Cheating Russians, Nazis and luck on a B-17

Published: Friday, Oct. 14 2011 6:52 p.m. MDT

A dummy sits in place at the tail-gunner position at the back of the B-17 'Aluminum Overcast.'

Michael De Groote, Deseret News

WEST JORDAN — The night before I am to fly on a B-17, I watch a video on YouTube of the World War II bombers in combat.

Again and again the planes are shot down. Spinning out of formation and breaking up. Engines fly off wings. Tails collapse. Smoke. Flames. The bombers fall as crews bail out over Nazi Germany and as Messerschmitt Bf 109 fighter planes pound their bigger American counterparts with heavy gunfire.

Watching footage like that can make a person nervous about flying in a vintage airplane.

But the next afternoon, there will be no enemies firing upon the "Aluminum Overcast" — a restored B-17G — as it begins a weekend of flights from South Valley Regional Airport in West Jordan. The plane is a historical artifact, operated by the Experimental Aircraft Association out of the plane's home base in Oskosh, Wis., on its annual nationwide city tour. People can take ground tours through the plane — but the real wonder of the B-17 is reserved for those who fly in it.

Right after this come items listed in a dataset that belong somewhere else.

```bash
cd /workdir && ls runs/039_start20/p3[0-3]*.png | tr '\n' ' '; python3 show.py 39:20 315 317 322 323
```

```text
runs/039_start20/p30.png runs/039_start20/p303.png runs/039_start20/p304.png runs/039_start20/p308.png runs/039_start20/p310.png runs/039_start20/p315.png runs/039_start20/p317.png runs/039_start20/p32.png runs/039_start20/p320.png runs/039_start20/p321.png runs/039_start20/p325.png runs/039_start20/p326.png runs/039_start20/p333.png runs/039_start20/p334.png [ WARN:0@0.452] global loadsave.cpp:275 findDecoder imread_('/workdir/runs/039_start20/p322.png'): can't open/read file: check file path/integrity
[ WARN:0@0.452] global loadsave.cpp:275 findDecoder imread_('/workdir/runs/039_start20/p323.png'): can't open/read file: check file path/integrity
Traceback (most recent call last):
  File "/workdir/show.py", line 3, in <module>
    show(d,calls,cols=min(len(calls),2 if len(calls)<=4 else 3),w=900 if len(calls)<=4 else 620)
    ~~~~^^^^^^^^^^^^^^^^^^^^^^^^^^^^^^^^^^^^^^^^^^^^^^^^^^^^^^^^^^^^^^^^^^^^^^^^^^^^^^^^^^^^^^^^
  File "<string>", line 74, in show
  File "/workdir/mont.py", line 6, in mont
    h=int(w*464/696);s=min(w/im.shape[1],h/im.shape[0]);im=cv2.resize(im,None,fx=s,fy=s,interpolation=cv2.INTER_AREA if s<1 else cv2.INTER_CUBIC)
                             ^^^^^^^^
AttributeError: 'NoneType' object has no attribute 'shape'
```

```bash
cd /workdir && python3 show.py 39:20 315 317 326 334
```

On Thursday a few B-17 veterans have been invited to fly along with members of the media.

If they want to.

Ray Brim, 89, is a former B-17 pilot in 92nd Bombardment Group. He flew 25 combat missions over Nazi targets. "We were scared every mission," Brim says. "I never flew a mission but what my plane was damaged."

Dan Ragan, 77, encourages Brim to come on the short flight of the plane: "Come on."

"No way," Brim responds. "I used up all my luck."

Ragan is a Navy veteran of the Korean War and a former B-17 crewmember. In the 1950s he flew along the coasts of Korea and China in a specially modified B-17 called a PB-1W that had advanced radar capabilities to monitor suspected enemy aircraft. His brother was 10 years older and had been a B-17 pilot. "It was a little brother's dream to fly the same plane," he says.

And now he was going to fly in it once again.

Ragan and his clutch of passengers climb aboard the B-17 and strap themselves in. The engines start up. Vibrations and bouncing fill the fuselage as the bomber begins to taxi to the runway. On the ceiling are wire control cables that move back and forth as the pilot controls the tail rudder.

Then the engines really cut in with a sustained growl as the plane picks up speed. The tail section rises off the ground, and then the front wheels rise as the 66-year-old flying fortress zooms into a clear blue sky.

At that point everybody unbuckles their seatbelts and begins to explore the plane, walking around the belly ball gun turret in the floor and then across the bomb-bay catwalk.

The bay is full of bombs — they are empty, but it is a grim reminder of the plane's original purpose. The seam between the doors is not tight and the bright light from outside shines through. A high hissing sound complements the unceasing throb of engines.

At the front of the plane passengers can go up to the cockpit or down to the very front of the plane where a chair is perched in a clear Plexiglas nose tip. This is where the bombadier made his calculations with the top-secret Norden bombsight.

Throughout the plane are machine guns and long streams of ammunition belts; each gun had only about one minute's worth of shooting time.

Ragan sits at the radio station. He is in a full tan flight suit like he wore in Korea.

Everybody is all smiles as the plane makes its way back to the airport. After a smooth landing, the plane taxis back to outside the hanger.

Now that it is quiet, the WWII B-17 pilot Brim comes on board and slowly makes his way to the front of the plane — back to the cockpit.